Pernyataan tersebut disampaikan Fadli Zon usai melakukan kunjungan kerja dan peninjauan langsung ke permukiman adat Batak Toba itu.
“Saat ini Huta Simarmata telah ditetapkan sebagai cagar budaya kabupaten. Ke depan, kami melihat kawasan ini sangat layak untuk diusulkan sebagai cagar budaya tingkat nasional,” ujar Fadli Zon sebagaimana dikutip dalam keterangan pers Kementerian Kebudayaan, Minggu (8/2/2026).
Dia menegaskan, pemerintah pusat akan segera berkoordinasi dengan pemerintah daerah untuk mendorong proses pengusulan tersebut.
“Proses pengusulannya akan segera kami dorong bersama pemerintah daerah,” tambahnya.
Telah Berstatus Cagar Budaya Kabupaten
Huta Simarmata yang berada di Desa Hariara Pohan, Kecamatan Harian, Kabupaten Samosir, saat ini telah menyandang status cagar budaya tingkat kabupaten.
Penetapan itu tertuang dalam Keputusan Bupati Samosir Nomor 9 Tahun 2021 tentang penetapan kawasan permukiman adat tersebut sebagai objek cagar budaya daerah.
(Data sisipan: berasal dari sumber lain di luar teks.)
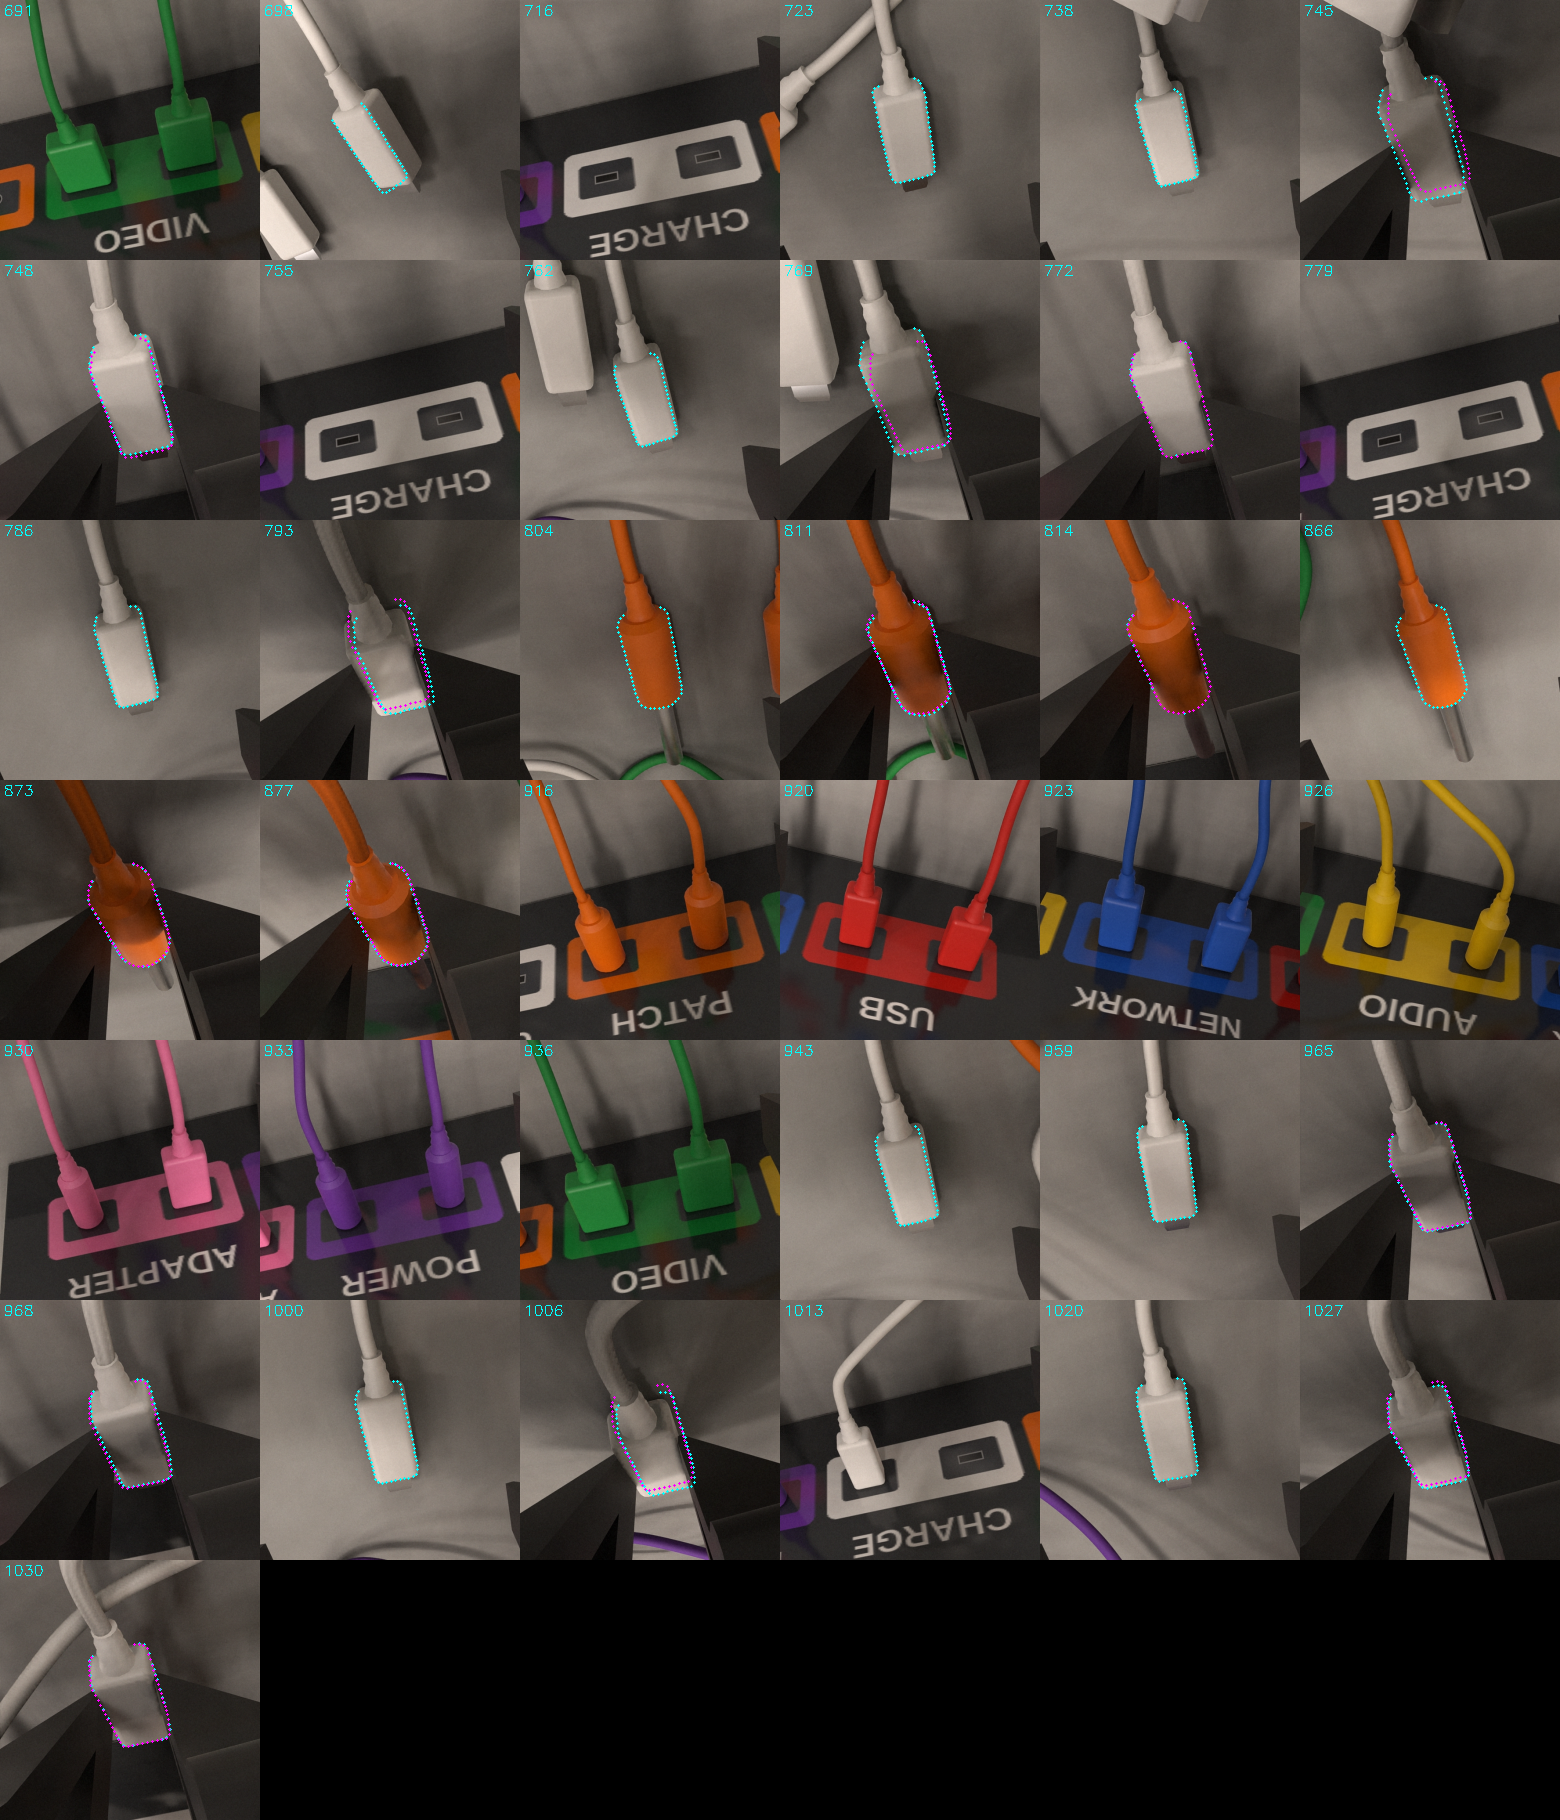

Permukiman tradisional ini dikenal sebagai salah satu kampung adat Batak Toba yang masih mempertahankan struktur ruang asli dan elemen budaya yang relatif utuh.
Di dalam kawasan ini terdapat berbagai peninggalan budaya penting, seperti:
- parik (pagar kampung),
- huta (permukiman adat),
- rumah adat (sopo),
- lesung batu,
- serta sarkofagus batu kuno.
Keberadaan elemen-elemen tersebut menjadikan Huta Simarmata sebagai saksi hidup peradaban Batak Toba pada masa lampau.
Sarkofagus Batu Berusia Ratusan Tahun
Salah satu daya tarik utama Huta Simarmata adalah keberadaan sarkofagus batu berukuran besar dengan pahatan figur manusia.
Pahatan tersebut menampilkan sosok manusia dalam posisi jongkok dengan ekspresi wajah khas, yang diyakini mencerminkan kepercayaan dan tradisi spiritual masyarakat Batak Toba pada zamannya.
“Di sini kita melihat sarkofagus berusia ratusan tahun dengan ukuran yang sangat besar, sesuatu yang jarang ditemukan. Ini menunjukkan betapa pentingnya kawasan ini dalam sejarah dan kebudayaan Batak,” kata Fadli Zon.
Menurutnya, temuan sarkofagus ini menjadi bukti kuat bahwa Huta Simarmata memiliki nilai arkeologis yang sangat signifikan.
Rumah Adat Tanpa Paku yang Masih Terawat
Selain sarkofagus, Huta Simarmata juga dikenal dengan keberadaan rumah-rumah adat kuno yang masih berdiri kokoh hingga kini.
Fadli Zon mengapresiasi kondisi bangunan tradisional tersebut yang dinilai tetap terjaga dengan baik meski telah berusia sangat tua.
“Di kampung ini masih terdapat sekitar sepuluh rumah adat, bahkan ada yang berusia lebih dari 300 tahun. Teknik pembangunannya menunjukkan pengetahuan arsitektur tradisional yang sangat maju dan patut dilestarikan,” ujarnya.
Menariknya, rumah-rumah adat itu dibangun menggunakan teknik konstruksi tradisional tanpa menggunakan paku, melainkan memanfaatkan sistem sambungan kayu yang presisi.
Hal ini menunjukkan tingginya kemampuan arsitektur leluhur masyarakat Batak Toba.
Bukti Kehidupan Komunal Masyarakat Batak
Tak hanya bangunan rumah adat, di kawasan Huta Simarmata juga ditemukan lesung batu yang dahulu digunakan sebagai alat menumbuk padi.
Keberadaan lesung batu tersebut menjadi bukti bahwa masyarakat di kawasan ini hidup dalam sistem komunal dengan tradisi agraris yang telah berlangsung turun-temurun.
Menurut Fadli Zon, seluruh elemen budaya yang ada di Huta Simarmata mencerminkan pola kehidupan masyarakat Batak Toba yang kaya nilai sejarah.
Potensi Destinasi Wisata Budaya
Menteri Kebudayaan menilai Huta Simarmata tidak hanya penting dari sisi pelestarian sejarah, tetapi juga memiliki potensi besar sebagai destinasi wisata budaya unggulan.
“Datang ke sini bukan hanya menikmati pemandangan yang indah, tetapi juga belajar sejarah, adat, dan cara hidup masyarakat Batak. Ini kekayaan budaya yang harus terus kita jaga,” katanya.
Dia menegaskan, Kementerian Kebudayaan berkomitmen untuk memperkuat upaya perlindungan, pemeliharaan, serta pemanfaatan kawasan cagar budaya sebagai pusat edukasi dan pengembangan kebudayaan nasional.
Ke depan, apabila status Huta Simarmata resmi ditingkatkan menjadi cagar budaya nasional, kawasan ini diharapkan dapat memperoleh dukungan pelestarian yang lebih besar dari pemerintah pusat.